Q & A with fire ecologist Scott Stephens
Years of drought across much of California brought a fast and furious start to the 2008 fire season. At one point in June, more than 2,000 fires were burning in the state. Wildfire is a natural, and vital, part of California’s ecosystems, and as more people move in to areas prone to burning, says Professor Scott Stephens of Berkeley’s Department of Environmental Science, Policy, and Management, we need to find ways to both actively manage and coexist with it.
California magazine: How does the recent fire season compare with the historical record?
Stephens: We’ve estimated that about 4.5 million acres burned annually in pre-settlement California. I think this year around 1.2 million acres have burned, mostly in forests. We have so much political clamor over the 5 to 8 million acres burning every year in the United States. In the past that was probably commonplace; in fact, that was way too low.
So what should we be doing about forest fires?
We have to prevent the ones we don’t want and increase the ones we do.
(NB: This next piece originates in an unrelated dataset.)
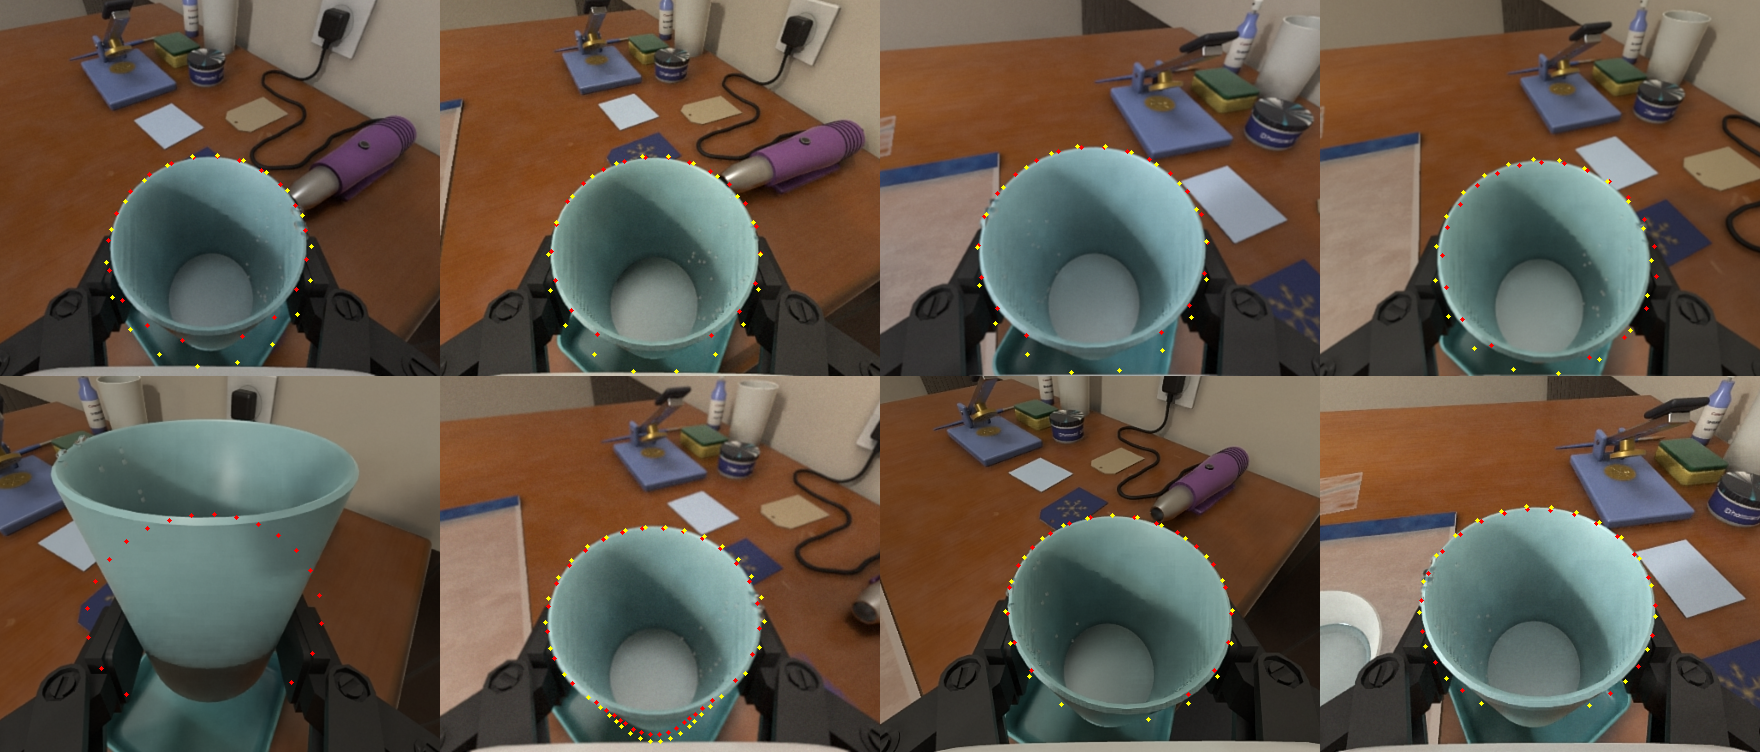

One way to do that is with more prescribed burning—that is, burning for a specific purpose and objective. Another way is managing wildfires to meet resource objectives rather than just suppressing them completely. In many forest systems, appropriate fire that kills just some of the trees will increase resiliency—the forest’s capacity to get pushed around by fire, insects, and disease, and be able to establish itself again and maintain itself in the future—because you’re thinning out the biomass, which allows the remaining trees to have more resources, and reduces the potential for fire to get into the crown and cause more damage.
What is the “urban-wildland interface” and how does it figure into this?
That’s a real conundrum. And it’s not just California. It’s all over the place. People are moving into wildland settings and putting their houses, their assets, and their lives into highly fire-prone areas. A fire is going to occur in those systems—I guarantee it. We looked at the number of structures destroyed by fire in the last four decades, and found it has exploded in the last two. Certainly, growth of building in the interface is a piece of that.
What is the one thing you’d like all Californians to understand about wildfire?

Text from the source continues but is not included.